Parmi les documents retrouvés à côté du manuscrit proprement dit figurait une liasse d’informations recueillies sur le Web, et portant sur une forme d’industrie culturelle qui joue explicitement de l’hypothèse qu’on dira être celle de l’île déserte. Desert Island, tel est en effet le nom d’une entreprise commerciale apparemment toujours active, au moins nominalement parlant, et qui diffuse livres, films et disques sur la base d’un questionnaire des plus simples : « Quels sont les dix livres, les dix films, les dix disques que vous emporteriez avec vous si vous deviez vivre sur une île déserte ? » Mais comment en décider, ainsi que l’observe l’auteur, si de seulement en poser la question, et se gardant de tout pathos, suffit à ruiner dans son principe le modèle épistémologique que la pensée économique classique a construit à partir de la figure de Robinson : celle d’un sujet réduit à un état d’absolue nécessité qui exclurait toute idée de libre arbitre et, du même coup, toute possibilité de choix ?
Avant de devenir une entreprise commerciale du style « Club du livre », Desert Island fut d’abord une émission de radio qui connut sous ce titre un franc succès sur les ondes de la BBC, durant l’été 1940, aux jours les plus sombres de la bataille d’Angleterre, alors que la Grande-Bretagne devait à son insularité de ne pas avoir été submergée par le raz de marée des divisions blindées allemandes, mais subissait d’intenses bombardements sous lesquels elle jouait crânement la scène des adieux, dans l’espoir de la conjurer.
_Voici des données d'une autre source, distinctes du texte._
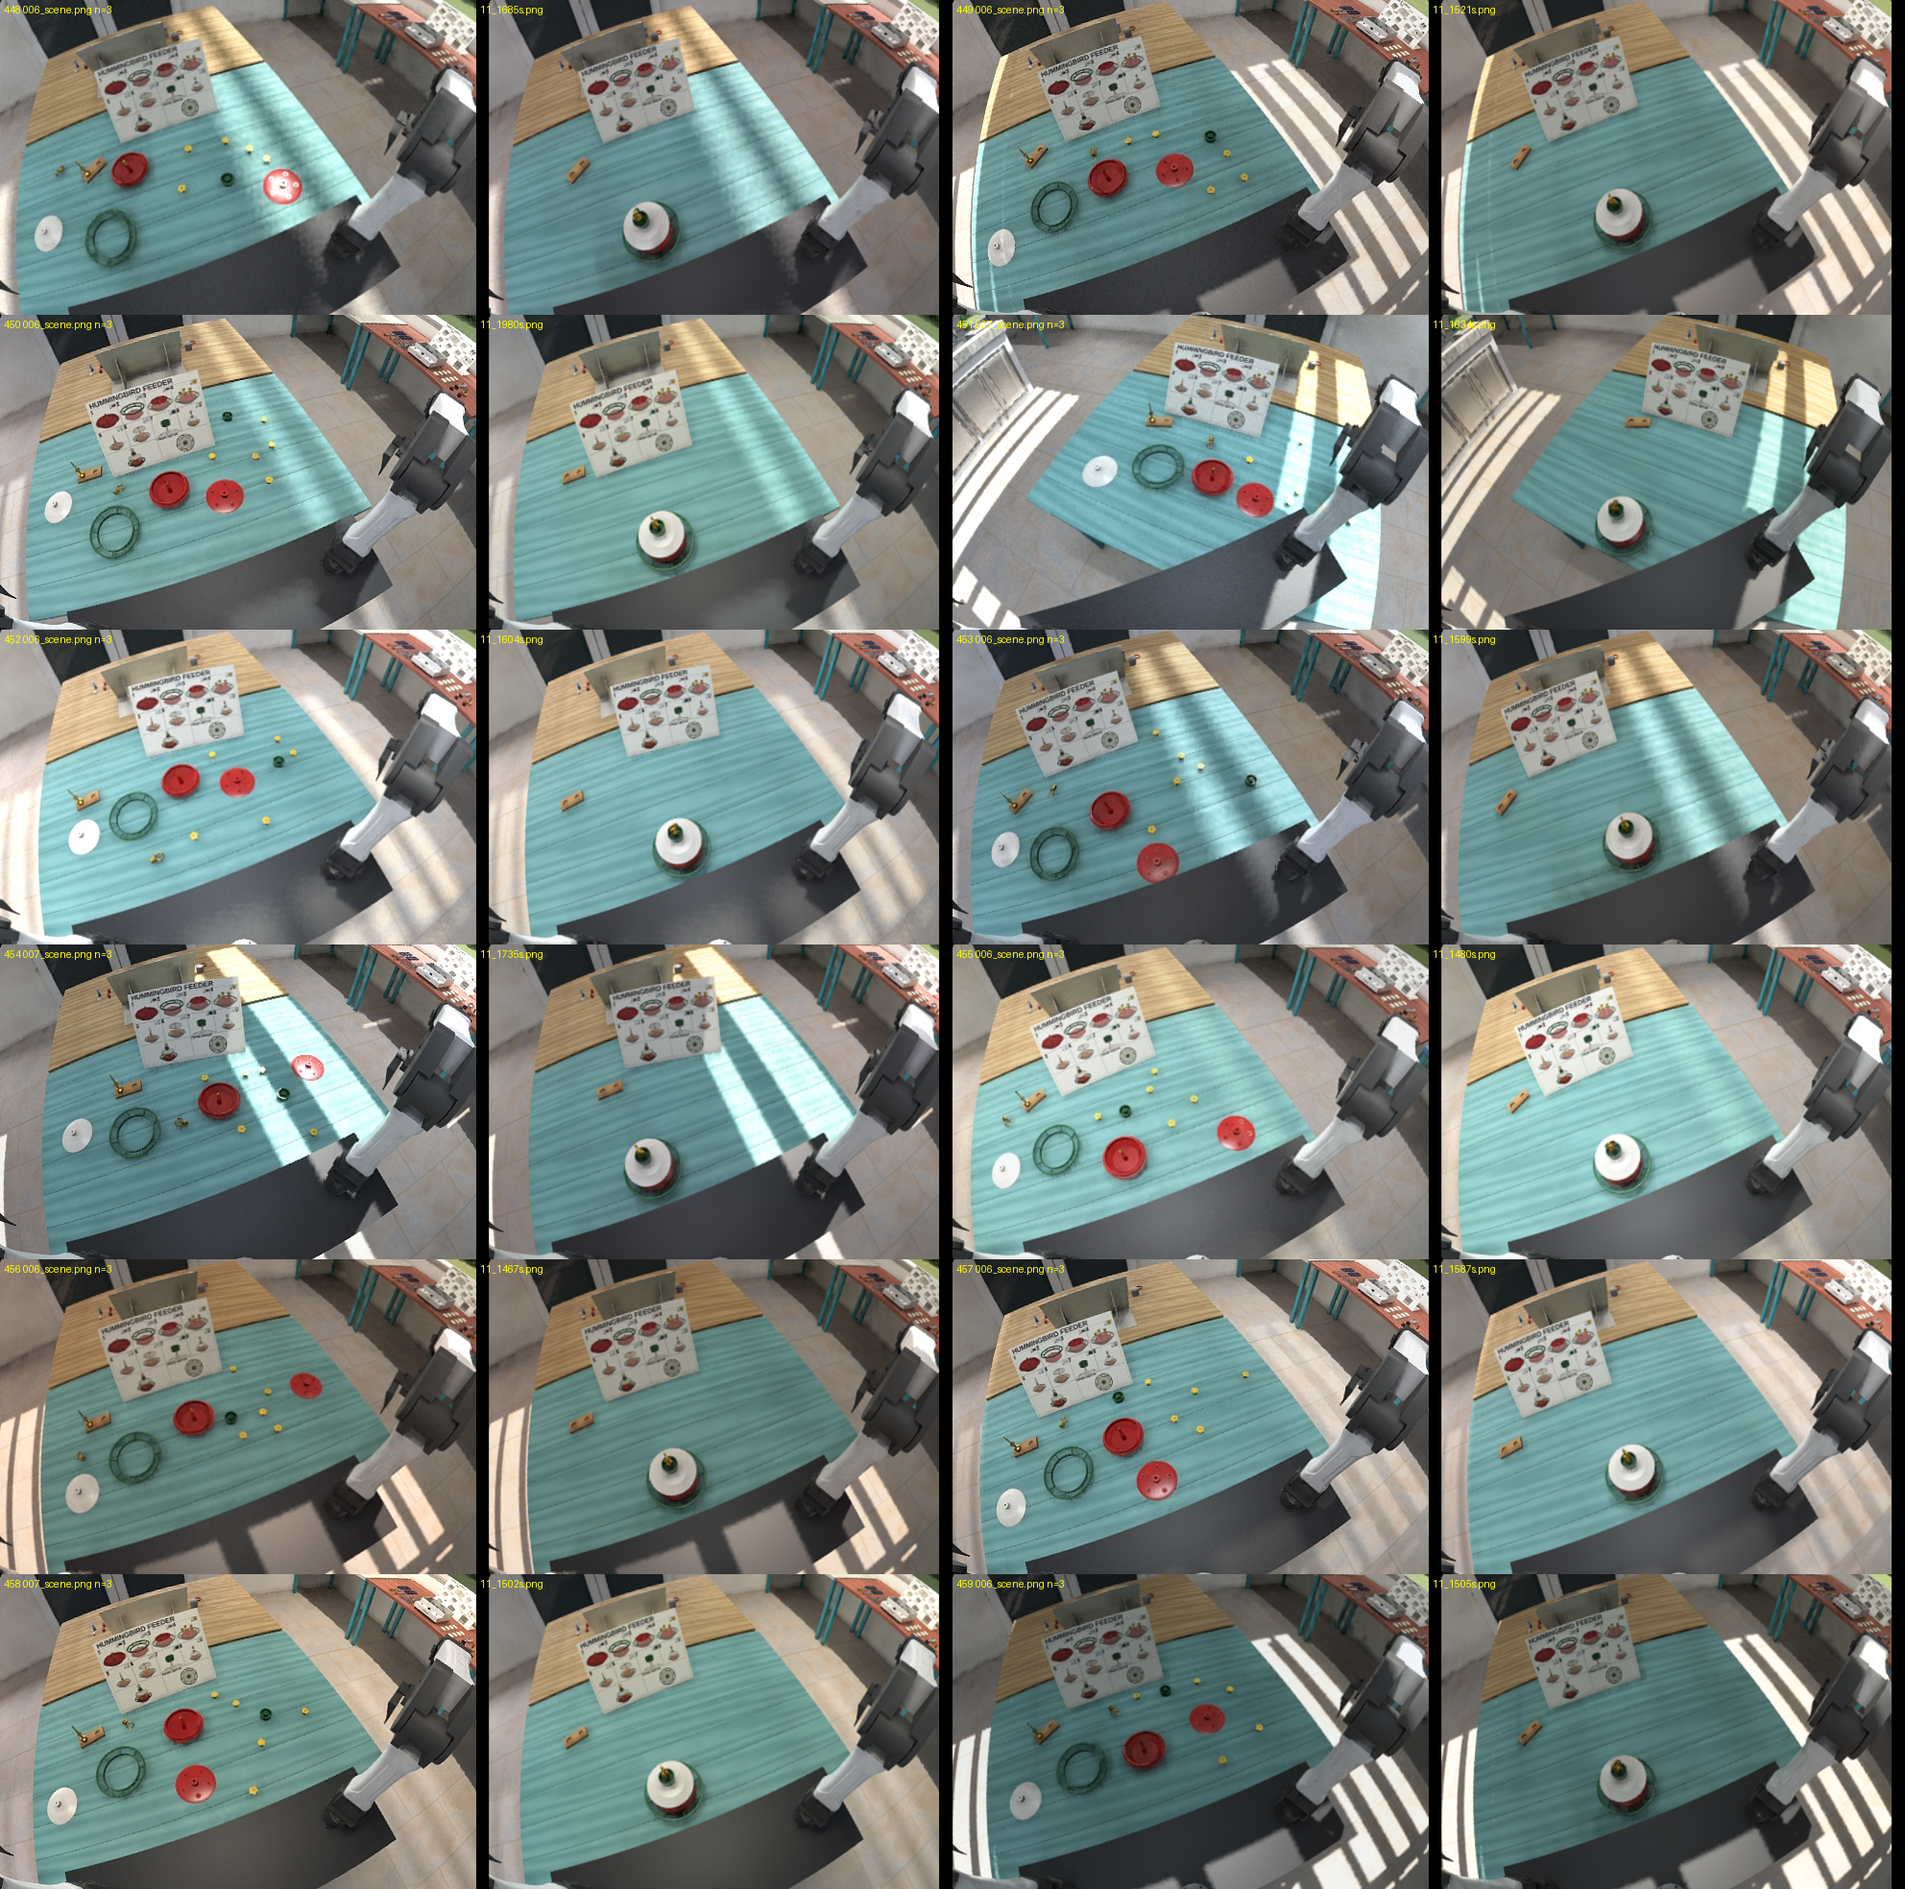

À ceci près qu’avant de s’enquérir auprès de ses invités (certains de renom, parmi lesquels un ou deux ministres de Sa Majesté, et jusqu’à des membres de la famille royale) des livres qu’ils joindraient à leur bagage au cas où il leur faudrait le plier, le meneur de jeu ne manquait pas de spécifier qu’il allait de soi que la Bible et les œuvres complètes de Shakespeare feraient partie intégrante du mobilier. Histoire de laisser à chacun une entière liberté de choix sans que celle-ci soit d’emblée obérée par ce qui s’apparentait à un impératif catégorique.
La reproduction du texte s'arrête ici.